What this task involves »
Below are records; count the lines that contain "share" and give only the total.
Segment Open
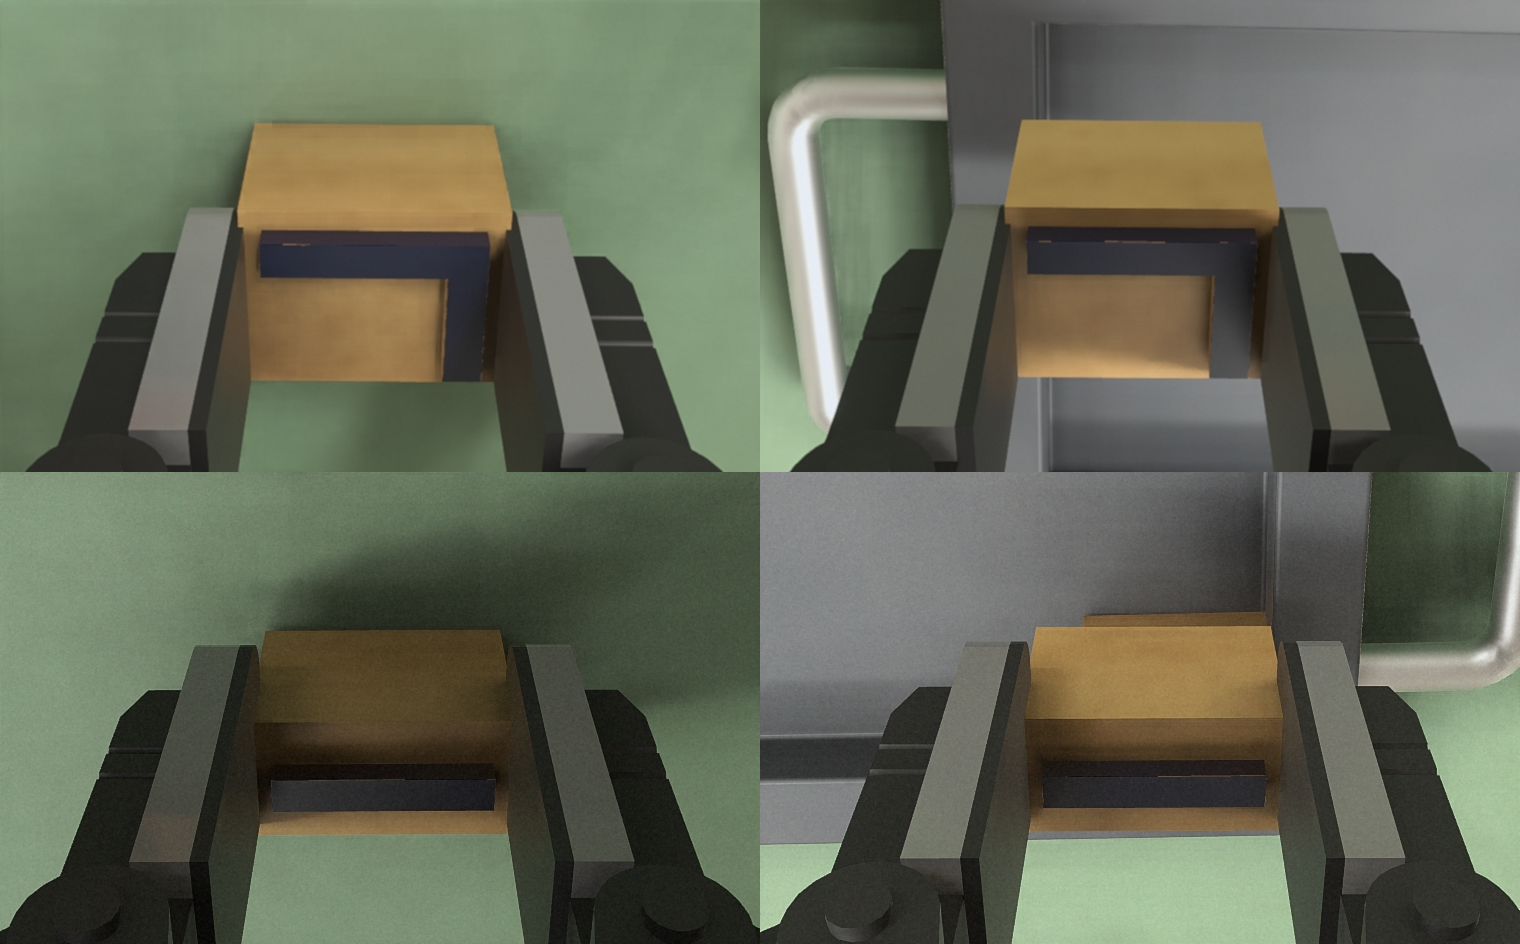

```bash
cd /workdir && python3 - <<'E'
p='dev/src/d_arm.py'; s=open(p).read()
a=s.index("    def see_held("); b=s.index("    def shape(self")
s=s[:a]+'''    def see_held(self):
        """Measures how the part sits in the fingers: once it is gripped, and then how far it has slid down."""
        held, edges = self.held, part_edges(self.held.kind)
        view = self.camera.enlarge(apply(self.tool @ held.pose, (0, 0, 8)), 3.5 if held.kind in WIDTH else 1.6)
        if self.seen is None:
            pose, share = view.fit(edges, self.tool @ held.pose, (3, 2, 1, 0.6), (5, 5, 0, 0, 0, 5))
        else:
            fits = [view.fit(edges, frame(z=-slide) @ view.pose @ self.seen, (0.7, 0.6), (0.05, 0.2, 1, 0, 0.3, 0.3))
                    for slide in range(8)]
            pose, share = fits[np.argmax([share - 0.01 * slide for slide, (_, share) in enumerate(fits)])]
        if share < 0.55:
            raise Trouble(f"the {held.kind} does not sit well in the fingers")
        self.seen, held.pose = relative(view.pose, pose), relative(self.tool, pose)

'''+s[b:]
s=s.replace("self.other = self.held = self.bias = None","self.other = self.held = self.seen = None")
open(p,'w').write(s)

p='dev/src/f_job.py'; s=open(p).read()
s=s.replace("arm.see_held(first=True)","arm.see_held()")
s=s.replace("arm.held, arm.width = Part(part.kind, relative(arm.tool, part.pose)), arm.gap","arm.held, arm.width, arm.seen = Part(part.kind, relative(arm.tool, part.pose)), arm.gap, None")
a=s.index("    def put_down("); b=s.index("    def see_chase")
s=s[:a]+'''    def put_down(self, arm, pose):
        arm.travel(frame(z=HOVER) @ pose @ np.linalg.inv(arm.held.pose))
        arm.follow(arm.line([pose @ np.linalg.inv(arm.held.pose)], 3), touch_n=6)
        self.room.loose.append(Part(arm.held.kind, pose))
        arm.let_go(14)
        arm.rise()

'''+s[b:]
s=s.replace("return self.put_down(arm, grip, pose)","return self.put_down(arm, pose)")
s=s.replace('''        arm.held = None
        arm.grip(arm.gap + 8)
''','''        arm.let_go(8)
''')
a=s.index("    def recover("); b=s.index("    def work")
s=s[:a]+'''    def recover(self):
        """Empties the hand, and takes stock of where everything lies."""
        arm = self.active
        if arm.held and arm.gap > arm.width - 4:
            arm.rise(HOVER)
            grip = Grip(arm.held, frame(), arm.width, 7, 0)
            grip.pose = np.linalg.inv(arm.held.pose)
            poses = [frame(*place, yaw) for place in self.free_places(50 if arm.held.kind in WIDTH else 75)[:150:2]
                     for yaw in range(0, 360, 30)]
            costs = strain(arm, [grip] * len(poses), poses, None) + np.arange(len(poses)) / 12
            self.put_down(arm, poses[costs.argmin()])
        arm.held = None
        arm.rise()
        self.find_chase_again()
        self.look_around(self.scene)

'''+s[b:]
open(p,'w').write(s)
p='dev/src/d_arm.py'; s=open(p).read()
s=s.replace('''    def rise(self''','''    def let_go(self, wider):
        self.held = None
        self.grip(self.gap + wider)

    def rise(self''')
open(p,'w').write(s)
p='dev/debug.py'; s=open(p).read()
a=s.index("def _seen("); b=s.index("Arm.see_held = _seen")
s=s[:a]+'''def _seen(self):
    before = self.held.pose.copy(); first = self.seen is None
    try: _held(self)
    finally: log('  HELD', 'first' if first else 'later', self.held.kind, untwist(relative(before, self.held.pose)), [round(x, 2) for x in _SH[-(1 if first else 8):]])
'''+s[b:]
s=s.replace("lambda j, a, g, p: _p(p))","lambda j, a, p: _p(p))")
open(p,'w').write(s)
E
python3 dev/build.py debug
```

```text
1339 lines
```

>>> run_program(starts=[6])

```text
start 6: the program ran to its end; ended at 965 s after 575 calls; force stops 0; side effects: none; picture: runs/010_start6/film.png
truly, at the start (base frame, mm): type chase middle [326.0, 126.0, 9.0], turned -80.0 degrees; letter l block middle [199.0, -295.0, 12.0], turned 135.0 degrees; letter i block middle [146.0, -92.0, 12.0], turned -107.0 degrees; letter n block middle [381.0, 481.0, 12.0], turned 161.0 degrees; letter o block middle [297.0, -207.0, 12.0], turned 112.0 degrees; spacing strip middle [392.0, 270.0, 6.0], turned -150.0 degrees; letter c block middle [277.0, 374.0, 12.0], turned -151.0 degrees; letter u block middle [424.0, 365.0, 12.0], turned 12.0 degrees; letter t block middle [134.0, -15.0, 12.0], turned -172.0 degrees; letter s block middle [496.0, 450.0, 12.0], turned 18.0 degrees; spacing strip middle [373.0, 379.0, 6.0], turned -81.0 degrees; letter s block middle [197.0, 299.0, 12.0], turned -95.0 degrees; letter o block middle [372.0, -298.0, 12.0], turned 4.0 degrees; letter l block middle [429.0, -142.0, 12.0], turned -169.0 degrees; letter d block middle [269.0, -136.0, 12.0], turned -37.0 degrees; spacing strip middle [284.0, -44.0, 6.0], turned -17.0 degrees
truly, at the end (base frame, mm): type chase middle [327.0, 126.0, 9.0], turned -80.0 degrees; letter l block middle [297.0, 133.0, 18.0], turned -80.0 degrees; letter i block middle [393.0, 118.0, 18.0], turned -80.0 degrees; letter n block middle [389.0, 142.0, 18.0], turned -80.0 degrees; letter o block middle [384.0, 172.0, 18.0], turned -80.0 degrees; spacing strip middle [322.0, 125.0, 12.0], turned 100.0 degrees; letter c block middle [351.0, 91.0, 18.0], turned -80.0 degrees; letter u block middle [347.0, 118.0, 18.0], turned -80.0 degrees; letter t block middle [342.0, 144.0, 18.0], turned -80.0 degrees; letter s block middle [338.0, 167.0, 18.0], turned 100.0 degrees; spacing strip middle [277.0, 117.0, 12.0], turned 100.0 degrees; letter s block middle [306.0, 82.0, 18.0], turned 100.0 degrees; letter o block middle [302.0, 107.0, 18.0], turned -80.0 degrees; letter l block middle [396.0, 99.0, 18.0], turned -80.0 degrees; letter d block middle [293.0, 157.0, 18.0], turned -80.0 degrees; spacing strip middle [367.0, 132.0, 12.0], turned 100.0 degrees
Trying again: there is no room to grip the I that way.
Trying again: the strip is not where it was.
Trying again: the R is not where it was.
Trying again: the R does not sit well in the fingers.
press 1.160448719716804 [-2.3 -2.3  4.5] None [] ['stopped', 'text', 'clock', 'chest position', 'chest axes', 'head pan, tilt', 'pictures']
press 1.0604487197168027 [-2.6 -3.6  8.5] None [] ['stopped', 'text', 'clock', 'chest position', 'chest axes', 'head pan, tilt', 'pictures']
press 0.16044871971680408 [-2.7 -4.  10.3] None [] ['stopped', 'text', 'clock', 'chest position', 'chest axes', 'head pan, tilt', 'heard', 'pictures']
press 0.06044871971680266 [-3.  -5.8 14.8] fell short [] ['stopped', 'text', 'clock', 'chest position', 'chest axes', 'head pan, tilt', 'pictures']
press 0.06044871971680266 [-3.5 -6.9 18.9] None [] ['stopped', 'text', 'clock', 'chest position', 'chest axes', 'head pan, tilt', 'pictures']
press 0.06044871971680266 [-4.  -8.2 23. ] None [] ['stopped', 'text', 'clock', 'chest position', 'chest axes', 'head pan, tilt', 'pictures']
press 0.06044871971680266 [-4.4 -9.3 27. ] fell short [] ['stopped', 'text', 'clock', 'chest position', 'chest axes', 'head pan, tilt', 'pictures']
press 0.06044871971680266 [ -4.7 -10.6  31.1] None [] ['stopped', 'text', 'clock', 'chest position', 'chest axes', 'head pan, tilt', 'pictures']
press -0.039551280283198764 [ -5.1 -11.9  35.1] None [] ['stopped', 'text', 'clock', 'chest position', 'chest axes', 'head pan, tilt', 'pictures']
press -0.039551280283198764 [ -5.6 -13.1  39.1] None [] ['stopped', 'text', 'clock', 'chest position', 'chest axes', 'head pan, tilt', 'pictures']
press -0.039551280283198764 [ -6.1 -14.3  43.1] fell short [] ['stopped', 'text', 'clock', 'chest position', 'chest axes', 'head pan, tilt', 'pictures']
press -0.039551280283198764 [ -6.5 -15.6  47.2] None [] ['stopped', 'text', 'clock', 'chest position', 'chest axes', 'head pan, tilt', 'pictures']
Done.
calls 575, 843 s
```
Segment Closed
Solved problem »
3